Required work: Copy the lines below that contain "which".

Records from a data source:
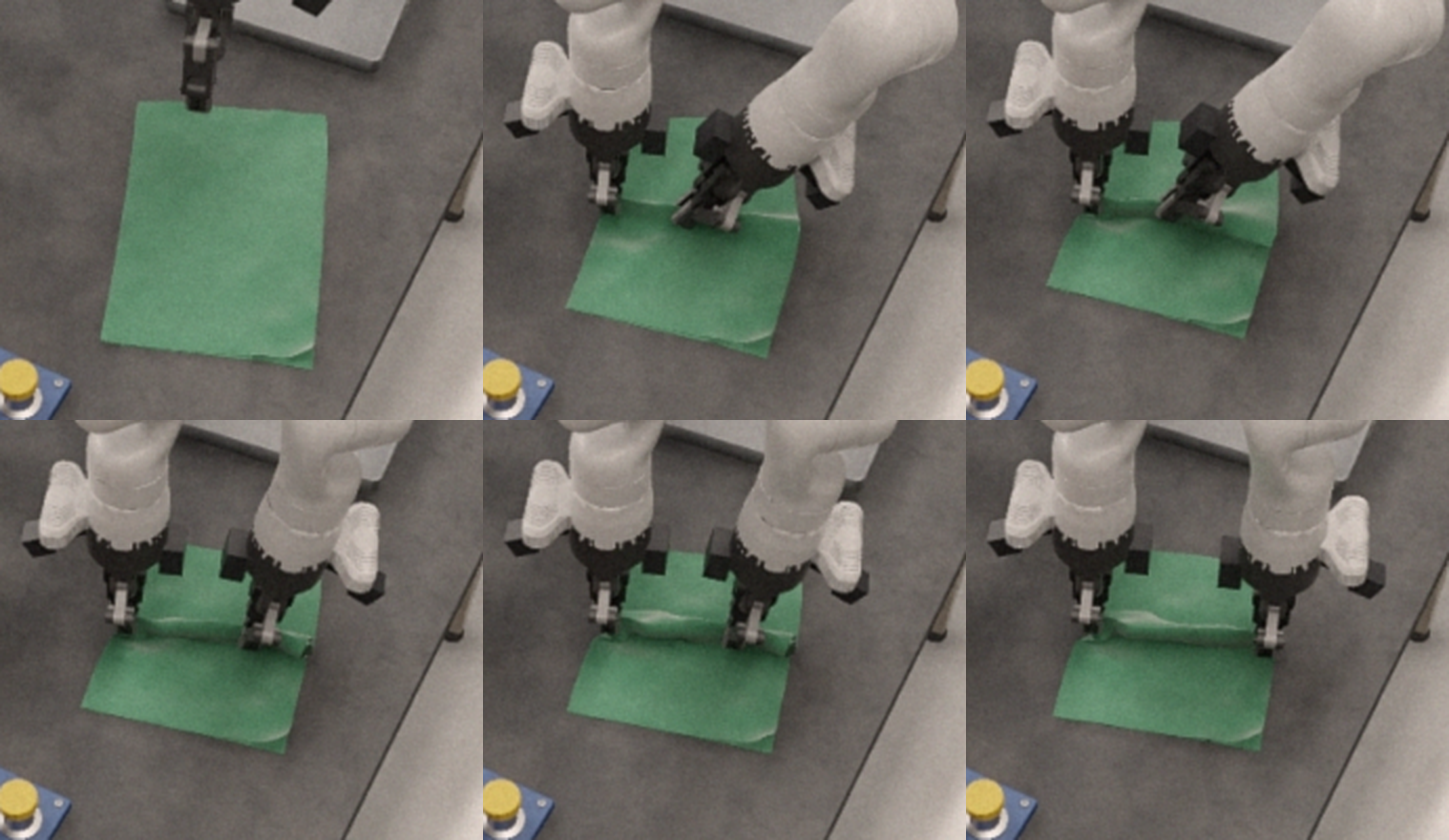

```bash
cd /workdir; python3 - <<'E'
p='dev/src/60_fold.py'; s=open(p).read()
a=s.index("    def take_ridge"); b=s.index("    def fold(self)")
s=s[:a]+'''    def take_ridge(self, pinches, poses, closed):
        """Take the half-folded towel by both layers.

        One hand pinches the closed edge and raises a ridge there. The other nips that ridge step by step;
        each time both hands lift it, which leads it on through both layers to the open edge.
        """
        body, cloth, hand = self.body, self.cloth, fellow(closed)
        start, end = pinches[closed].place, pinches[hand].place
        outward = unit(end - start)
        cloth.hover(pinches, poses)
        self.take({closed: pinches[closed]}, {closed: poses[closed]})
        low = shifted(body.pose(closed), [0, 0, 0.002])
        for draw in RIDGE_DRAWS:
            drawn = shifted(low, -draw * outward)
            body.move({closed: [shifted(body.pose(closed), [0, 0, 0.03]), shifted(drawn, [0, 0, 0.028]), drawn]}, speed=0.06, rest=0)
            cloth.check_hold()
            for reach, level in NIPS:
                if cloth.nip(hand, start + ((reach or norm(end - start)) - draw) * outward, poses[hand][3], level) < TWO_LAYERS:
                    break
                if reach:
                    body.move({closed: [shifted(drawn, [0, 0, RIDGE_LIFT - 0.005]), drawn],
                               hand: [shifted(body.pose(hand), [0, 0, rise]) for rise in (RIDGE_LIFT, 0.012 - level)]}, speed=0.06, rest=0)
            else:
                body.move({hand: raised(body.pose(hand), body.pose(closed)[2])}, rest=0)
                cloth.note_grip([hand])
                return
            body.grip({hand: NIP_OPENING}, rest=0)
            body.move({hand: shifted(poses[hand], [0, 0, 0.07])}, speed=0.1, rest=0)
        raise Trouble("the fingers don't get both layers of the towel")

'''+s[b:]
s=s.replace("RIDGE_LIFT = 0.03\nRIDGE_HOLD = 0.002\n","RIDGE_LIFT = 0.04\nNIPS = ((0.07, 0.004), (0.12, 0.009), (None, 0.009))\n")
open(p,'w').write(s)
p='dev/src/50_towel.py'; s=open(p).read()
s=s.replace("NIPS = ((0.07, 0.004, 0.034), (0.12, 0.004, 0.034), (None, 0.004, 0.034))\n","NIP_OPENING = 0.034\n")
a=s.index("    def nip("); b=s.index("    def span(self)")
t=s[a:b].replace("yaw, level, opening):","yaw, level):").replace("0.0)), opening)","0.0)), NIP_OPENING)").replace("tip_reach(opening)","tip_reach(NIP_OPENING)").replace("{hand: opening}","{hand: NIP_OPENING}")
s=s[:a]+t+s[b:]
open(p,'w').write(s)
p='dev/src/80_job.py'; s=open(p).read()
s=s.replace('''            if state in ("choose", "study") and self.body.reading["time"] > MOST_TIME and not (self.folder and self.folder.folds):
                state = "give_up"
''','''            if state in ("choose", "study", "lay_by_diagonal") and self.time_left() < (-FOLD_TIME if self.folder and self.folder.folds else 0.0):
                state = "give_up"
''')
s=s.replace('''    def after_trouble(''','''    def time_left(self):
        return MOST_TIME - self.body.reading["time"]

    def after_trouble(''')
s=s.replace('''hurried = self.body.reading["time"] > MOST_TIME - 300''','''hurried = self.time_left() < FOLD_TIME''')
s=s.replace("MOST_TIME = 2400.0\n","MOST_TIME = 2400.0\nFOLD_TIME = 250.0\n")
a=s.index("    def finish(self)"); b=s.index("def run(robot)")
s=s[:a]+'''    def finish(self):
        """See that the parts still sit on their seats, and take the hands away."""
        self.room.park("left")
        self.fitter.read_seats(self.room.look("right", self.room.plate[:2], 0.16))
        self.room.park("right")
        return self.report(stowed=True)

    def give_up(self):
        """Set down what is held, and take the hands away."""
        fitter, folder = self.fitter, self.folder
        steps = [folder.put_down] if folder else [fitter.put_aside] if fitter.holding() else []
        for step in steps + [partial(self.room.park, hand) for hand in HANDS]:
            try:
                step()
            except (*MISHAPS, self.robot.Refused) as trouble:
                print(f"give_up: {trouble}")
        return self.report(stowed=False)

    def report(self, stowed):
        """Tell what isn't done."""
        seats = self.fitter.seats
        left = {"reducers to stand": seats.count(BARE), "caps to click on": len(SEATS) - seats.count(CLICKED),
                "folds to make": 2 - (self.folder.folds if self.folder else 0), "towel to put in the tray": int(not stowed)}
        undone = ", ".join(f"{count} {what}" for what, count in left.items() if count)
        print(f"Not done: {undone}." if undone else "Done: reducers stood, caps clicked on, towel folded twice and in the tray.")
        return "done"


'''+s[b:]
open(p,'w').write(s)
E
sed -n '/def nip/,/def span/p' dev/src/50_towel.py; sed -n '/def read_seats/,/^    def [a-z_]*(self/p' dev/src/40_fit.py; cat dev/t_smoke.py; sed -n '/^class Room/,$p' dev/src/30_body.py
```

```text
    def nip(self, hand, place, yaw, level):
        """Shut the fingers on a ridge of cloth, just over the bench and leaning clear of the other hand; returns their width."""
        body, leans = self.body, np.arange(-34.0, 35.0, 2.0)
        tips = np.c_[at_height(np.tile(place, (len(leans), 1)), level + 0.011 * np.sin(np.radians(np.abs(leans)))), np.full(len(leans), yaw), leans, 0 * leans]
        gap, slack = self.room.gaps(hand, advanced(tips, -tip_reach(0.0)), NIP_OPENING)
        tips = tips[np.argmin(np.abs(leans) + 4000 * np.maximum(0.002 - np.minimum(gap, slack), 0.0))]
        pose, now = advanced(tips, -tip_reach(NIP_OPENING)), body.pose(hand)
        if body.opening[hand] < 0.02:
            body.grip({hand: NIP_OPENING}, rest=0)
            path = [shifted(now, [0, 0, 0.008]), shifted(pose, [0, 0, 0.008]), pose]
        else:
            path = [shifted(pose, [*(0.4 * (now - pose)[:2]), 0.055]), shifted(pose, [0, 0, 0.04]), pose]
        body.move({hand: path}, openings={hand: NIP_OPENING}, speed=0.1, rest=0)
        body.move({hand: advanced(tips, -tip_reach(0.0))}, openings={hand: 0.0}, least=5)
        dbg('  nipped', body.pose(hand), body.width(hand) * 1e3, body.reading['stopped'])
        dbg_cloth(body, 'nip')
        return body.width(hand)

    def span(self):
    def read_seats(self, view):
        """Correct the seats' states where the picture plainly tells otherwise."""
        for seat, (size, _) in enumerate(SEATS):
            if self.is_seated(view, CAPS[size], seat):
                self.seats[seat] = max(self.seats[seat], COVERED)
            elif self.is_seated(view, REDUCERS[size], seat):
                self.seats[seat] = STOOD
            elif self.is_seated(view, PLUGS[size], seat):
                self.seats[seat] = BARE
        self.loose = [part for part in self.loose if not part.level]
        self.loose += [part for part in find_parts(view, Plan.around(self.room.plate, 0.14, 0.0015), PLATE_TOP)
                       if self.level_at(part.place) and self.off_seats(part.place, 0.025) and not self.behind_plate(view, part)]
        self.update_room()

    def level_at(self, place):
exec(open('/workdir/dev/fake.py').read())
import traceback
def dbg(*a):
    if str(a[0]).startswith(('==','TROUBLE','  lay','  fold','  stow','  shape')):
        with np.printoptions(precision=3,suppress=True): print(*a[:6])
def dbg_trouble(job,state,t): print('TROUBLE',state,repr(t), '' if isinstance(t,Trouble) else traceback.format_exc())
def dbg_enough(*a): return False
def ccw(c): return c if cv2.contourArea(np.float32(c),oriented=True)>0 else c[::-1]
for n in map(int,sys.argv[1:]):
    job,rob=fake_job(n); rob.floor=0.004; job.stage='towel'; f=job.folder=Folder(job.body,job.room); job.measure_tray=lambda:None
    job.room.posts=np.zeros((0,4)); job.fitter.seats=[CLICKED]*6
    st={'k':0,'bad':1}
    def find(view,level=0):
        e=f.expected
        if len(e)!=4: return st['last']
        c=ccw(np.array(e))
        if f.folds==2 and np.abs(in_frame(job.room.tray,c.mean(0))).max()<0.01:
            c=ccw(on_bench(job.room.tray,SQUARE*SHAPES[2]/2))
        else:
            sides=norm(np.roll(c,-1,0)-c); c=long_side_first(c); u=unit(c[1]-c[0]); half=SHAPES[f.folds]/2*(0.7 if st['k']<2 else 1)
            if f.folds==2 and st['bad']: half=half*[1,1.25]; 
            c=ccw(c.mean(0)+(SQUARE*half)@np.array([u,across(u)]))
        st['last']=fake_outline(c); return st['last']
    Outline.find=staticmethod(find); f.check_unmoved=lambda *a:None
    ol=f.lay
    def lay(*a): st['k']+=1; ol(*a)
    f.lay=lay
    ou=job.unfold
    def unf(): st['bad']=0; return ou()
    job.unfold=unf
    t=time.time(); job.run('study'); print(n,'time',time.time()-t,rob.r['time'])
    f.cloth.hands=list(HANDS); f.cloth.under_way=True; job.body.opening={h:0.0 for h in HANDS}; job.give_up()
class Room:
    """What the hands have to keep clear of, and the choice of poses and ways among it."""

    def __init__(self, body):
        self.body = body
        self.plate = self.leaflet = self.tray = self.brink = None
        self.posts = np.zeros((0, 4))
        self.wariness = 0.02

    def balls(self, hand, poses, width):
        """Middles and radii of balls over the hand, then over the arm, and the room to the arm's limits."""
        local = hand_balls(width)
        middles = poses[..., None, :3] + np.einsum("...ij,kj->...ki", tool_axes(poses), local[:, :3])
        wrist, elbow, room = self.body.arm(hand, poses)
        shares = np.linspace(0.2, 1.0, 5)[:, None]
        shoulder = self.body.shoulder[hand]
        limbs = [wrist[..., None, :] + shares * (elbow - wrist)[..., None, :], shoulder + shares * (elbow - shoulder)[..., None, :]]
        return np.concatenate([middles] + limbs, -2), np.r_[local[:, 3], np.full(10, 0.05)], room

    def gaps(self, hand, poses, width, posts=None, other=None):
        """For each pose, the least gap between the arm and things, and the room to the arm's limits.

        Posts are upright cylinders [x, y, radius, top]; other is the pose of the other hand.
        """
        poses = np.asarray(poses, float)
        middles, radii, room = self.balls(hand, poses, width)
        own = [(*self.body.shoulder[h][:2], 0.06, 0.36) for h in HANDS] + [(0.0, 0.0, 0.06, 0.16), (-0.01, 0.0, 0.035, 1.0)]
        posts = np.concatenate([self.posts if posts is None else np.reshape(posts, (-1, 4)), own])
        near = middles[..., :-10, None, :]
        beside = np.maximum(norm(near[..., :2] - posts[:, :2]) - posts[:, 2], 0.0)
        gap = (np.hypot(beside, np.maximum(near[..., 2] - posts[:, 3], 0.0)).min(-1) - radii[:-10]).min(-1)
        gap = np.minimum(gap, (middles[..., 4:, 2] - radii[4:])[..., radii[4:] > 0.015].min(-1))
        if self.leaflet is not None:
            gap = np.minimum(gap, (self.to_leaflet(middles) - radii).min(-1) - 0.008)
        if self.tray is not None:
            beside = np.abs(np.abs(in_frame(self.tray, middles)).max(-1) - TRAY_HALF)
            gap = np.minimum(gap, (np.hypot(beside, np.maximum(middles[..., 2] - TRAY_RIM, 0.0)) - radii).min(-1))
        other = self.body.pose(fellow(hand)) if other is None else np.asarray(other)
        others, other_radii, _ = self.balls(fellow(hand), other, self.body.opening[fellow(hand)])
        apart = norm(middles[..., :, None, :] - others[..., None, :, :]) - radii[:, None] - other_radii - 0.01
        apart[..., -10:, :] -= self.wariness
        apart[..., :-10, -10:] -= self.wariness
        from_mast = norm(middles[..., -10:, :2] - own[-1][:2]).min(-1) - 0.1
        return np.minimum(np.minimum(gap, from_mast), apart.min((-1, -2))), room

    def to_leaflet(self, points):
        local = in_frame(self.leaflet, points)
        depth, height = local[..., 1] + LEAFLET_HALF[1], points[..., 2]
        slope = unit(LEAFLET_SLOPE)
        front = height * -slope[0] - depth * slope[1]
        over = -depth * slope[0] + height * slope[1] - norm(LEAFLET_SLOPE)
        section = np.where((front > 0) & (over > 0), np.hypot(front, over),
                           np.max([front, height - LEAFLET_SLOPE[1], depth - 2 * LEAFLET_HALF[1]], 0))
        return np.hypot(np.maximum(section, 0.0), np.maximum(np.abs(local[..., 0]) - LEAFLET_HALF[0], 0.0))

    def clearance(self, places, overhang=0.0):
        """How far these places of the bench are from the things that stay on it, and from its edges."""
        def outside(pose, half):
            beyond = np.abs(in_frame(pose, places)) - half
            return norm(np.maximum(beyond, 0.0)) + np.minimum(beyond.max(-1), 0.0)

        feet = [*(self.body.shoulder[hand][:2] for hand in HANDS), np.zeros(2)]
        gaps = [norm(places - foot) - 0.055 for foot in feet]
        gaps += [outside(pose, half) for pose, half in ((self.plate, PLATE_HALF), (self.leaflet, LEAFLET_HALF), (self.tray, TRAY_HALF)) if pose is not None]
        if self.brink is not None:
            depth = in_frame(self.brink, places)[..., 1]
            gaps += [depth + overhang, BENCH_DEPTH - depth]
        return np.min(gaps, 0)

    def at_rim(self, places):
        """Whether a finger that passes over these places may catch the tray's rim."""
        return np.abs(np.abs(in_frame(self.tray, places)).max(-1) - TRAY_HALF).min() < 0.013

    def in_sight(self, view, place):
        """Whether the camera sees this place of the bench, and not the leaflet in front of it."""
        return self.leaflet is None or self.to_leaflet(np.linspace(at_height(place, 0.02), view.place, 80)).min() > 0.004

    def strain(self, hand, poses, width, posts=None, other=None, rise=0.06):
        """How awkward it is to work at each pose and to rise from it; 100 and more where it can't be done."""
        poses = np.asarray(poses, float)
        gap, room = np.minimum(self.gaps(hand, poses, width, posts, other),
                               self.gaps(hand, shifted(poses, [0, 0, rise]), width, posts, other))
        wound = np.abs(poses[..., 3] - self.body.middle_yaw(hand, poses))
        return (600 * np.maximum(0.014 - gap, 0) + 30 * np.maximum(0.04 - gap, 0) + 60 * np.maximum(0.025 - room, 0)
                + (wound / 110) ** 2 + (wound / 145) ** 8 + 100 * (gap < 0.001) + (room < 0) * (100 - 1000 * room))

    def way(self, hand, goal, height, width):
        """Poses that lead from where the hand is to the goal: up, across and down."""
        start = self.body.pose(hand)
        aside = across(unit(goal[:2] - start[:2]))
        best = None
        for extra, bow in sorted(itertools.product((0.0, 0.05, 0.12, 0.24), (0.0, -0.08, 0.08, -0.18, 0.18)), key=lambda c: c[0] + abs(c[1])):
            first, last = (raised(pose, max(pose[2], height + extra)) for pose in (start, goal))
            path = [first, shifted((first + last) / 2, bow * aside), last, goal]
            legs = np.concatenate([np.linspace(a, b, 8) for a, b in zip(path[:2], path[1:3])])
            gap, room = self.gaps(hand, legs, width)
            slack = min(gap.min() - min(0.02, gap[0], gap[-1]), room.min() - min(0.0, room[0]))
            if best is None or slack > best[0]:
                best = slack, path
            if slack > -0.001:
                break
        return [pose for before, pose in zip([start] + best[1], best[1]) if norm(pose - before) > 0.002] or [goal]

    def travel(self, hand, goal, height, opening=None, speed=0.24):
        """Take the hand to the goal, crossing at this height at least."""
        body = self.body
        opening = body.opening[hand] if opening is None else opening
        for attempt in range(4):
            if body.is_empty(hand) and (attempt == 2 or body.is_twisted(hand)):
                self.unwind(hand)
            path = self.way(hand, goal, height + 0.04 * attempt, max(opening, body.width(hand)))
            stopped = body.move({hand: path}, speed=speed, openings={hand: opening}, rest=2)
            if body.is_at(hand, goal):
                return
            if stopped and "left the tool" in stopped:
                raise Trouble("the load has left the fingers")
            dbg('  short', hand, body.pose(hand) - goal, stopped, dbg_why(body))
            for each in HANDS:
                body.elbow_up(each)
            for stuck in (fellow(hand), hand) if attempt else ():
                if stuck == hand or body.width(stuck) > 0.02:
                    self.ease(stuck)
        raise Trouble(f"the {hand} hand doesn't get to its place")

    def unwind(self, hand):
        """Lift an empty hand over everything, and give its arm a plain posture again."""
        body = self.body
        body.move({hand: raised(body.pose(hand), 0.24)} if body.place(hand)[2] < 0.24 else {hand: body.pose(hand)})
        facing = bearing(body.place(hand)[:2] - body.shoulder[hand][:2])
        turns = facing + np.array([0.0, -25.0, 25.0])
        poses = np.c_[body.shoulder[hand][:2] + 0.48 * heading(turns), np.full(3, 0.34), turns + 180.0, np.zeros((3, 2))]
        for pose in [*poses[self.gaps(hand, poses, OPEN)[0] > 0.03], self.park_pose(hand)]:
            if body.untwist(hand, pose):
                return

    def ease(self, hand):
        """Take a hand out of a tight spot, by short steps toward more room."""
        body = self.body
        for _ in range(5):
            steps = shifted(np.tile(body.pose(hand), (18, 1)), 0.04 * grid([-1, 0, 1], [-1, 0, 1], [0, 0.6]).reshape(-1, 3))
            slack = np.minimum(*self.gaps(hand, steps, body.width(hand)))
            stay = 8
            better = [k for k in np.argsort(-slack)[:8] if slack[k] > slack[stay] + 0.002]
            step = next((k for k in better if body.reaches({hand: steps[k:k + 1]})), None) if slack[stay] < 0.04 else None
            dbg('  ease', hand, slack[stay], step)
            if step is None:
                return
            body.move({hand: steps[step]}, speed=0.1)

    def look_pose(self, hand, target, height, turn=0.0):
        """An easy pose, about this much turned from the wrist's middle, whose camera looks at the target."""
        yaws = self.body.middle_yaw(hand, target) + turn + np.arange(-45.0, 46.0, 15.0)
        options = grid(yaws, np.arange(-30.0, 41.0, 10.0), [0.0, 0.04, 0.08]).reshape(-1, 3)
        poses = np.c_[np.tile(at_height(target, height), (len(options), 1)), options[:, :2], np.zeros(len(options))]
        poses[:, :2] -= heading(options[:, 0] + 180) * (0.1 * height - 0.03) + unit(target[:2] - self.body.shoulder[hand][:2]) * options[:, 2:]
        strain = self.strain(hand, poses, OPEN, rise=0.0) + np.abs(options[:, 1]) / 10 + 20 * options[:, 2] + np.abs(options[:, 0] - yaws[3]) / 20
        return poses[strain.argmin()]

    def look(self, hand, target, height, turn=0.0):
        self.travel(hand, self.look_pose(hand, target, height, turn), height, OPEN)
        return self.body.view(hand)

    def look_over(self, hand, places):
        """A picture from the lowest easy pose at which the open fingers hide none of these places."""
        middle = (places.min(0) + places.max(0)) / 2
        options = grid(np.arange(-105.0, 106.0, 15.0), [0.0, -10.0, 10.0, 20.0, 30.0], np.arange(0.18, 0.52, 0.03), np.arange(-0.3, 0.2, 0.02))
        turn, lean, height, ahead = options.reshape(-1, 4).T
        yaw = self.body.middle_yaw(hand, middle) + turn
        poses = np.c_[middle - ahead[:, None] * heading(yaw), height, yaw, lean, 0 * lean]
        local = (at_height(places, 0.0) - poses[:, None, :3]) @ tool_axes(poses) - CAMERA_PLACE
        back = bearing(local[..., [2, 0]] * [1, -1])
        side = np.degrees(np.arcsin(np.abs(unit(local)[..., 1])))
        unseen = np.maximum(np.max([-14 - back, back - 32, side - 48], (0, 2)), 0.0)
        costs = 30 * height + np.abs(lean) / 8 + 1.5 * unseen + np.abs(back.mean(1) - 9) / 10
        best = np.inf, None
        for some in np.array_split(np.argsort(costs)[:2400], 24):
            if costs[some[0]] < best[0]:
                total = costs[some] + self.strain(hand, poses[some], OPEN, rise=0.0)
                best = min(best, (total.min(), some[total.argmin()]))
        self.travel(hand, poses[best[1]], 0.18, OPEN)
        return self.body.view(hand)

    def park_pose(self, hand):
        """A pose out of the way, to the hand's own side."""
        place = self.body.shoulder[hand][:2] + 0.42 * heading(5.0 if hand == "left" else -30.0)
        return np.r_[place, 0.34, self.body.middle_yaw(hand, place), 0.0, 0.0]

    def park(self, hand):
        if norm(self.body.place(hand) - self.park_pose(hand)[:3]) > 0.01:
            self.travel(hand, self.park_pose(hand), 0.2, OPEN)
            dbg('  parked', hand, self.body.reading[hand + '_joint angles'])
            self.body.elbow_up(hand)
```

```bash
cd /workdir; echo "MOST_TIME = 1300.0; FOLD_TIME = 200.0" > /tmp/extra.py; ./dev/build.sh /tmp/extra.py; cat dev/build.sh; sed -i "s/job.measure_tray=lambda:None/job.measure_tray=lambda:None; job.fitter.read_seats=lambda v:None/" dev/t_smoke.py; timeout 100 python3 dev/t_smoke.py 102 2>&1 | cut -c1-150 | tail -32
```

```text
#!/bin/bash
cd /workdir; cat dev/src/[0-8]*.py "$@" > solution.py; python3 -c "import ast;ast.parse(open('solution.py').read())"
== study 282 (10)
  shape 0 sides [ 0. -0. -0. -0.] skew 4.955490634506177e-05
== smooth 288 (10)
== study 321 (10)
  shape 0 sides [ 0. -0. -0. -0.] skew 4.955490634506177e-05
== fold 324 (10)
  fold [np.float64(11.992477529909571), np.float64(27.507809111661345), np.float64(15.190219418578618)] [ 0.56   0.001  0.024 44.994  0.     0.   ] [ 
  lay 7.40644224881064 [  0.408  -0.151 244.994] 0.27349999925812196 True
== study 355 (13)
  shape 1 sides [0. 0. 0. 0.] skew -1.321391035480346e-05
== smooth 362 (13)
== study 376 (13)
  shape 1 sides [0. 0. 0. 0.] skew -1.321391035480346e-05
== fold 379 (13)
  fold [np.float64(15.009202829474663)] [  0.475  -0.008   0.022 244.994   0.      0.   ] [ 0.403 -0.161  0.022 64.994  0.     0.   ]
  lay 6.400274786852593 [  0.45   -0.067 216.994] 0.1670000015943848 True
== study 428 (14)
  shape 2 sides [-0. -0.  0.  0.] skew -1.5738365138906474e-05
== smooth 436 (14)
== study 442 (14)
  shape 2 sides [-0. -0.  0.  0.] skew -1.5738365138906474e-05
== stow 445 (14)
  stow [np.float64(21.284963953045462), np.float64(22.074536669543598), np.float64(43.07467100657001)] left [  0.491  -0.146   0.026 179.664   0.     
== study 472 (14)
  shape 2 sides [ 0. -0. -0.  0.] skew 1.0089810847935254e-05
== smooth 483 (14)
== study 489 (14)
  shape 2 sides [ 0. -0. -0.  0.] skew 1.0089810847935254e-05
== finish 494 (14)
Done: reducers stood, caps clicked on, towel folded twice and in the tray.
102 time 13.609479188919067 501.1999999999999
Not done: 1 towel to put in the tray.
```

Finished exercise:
        each time both hands lift it, which leads it on through both layers to the open edge.
        """A picture from the lowest easy pose at which the open fingers hide none of these places."""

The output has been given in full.